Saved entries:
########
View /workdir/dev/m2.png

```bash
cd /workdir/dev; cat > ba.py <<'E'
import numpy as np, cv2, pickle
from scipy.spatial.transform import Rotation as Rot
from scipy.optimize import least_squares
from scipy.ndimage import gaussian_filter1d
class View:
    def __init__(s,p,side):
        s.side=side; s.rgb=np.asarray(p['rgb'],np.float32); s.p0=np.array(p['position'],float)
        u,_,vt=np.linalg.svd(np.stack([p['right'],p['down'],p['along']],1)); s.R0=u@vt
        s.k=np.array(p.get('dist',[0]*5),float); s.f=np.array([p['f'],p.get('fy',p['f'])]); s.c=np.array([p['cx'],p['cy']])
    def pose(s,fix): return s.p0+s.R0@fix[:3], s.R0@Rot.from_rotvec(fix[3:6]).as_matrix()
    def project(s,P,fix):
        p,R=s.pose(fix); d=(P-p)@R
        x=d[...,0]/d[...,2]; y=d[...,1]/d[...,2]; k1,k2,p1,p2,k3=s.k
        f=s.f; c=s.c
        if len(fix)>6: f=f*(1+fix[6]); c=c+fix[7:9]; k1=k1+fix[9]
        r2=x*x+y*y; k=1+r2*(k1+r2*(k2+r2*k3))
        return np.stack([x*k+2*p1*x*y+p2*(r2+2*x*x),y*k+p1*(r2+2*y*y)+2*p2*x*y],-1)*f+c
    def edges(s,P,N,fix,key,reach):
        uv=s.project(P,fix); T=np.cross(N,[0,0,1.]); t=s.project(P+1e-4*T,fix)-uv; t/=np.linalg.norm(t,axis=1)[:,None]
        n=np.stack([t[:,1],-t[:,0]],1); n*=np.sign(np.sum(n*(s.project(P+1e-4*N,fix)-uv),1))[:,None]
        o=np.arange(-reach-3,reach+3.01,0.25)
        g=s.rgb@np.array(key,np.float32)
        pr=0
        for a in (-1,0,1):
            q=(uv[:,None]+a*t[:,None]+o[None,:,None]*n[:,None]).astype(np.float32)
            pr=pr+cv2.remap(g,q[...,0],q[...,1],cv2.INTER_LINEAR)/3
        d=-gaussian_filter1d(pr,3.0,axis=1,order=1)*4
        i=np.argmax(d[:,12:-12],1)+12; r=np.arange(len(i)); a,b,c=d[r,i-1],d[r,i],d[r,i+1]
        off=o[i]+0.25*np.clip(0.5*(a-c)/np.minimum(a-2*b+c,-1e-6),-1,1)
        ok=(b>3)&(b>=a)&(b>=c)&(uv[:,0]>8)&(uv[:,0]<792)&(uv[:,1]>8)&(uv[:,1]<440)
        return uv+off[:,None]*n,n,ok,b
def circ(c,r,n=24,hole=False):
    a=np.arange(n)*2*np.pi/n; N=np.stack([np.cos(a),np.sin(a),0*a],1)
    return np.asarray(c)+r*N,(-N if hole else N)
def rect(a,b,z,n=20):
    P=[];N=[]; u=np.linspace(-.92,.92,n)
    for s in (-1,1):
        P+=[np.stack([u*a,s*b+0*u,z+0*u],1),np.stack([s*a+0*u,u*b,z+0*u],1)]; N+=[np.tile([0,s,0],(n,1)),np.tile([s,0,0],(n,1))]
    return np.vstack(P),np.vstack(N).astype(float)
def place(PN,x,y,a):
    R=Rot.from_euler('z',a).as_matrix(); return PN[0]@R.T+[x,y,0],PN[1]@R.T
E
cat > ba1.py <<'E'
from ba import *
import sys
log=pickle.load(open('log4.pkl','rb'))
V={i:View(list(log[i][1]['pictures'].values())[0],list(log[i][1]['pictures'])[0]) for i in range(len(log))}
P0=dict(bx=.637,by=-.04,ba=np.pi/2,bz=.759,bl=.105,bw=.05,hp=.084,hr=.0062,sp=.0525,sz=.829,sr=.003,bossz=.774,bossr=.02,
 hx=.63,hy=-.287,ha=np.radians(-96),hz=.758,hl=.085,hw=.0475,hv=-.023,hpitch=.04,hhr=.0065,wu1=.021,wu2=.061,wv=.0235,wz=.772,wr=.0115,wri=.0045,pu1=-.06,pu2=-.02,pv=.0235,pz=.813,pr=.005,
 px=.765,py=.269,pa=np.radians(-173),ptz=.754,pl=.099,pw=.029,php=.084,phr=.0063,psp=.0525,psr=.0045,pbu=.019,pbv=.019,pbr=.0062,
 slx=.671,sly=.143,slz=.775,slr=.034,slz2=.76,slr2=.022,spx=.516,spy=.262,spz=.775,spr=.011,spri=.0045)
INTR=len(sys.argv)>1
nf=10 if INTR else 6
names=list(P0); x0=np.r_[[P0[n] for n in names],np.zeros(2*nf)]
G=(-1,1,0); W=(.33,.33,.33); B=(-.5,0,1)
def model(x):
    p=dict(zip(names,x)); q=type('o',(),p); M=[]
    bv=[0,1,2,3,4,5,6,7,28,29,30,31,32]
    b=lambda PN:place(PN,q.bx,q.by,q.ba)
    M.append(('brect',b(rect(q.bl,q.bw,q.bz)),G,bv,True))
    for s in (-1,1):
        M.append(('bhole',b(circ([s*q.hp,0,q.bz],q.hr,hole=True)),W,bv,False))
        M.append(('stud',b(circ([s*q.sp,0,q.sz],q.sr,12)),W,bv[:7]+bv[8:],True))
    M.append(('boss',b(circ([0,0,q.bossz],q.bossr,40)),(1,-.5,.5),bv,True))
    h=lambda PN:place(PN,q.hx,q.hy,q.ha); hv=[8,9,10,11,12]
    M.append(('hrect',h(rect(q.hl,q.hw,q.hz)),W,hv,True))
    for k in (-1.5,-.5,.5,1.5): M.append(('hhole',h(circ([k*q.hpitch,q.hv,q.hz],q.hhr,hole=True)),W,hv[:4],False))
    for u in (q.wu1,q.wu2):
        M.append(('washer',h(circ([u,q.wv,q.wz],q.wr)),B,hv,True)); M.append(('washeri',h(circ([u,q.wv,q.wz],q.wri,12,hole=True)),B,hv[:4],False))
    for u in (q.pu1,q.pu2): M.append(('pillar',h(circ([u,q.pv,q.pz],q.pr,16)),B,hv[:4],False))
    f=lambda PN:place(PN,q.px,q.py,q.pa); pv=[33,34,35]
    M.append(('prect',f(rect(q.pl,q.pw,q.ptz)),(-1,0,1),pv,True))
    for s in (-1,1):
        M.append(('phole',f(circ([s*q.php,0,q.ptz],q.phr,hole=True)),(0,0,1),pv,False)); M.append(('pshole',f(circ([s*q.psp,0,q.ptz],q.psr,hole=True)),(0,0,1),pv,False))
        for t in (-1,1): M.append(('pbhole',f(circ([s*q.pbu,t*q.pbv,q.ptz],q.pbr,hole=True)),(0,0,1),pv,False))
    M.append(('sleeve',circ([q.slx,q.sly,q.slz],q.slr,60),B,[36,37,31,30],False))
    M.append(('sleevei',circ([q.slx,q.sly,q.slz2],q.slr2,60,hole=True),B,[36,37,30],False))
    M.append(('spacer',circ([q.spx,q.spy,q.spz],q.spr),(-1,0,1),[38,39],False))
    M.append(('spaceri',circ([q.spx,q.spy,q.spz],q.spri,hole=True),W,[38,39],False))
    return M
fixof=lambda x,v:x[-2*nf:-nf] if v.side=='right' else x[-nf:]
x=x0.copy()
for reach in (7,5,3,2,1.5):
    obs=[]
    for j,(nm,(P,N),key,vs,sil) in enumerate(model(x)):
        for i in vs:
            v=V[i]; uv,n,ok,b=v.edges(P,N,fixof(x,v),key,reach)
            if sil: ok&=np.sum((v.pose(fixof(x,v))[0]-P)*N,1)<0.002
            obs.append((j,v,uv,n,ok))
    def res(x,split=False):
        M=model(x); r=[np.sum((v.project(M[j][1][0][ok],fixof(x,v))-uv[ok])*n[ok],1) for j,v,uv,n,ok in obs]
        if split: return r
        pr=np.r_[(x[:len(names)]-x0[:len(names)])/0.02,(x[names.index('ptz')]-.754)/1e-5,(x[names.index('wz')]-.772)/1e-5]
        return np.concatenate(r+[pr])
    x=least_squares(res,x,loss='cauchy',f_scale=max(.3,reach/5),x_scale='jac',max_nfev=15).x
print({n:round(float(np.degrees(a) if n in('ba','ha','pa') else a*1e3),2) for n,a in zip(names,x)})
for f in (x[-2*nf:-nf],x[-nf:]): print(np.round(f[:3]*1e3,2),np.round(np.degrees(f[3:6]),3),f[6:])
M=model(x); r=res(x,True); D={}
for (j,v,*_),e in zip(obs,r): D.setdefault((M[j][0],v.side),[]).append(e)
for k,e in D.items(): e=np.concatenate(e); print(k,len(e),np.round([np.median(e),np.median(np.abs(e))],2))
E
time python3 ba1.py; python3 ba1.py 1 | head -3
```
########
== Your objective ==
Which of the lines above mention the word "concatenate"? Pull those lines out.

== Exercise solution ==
        return np.concatenate(r+[pr])
for k,e in D.items(): e=np.concatenate(e); print(k,len(e),np.round([np.median(e),np.median(np.abs(e))],2))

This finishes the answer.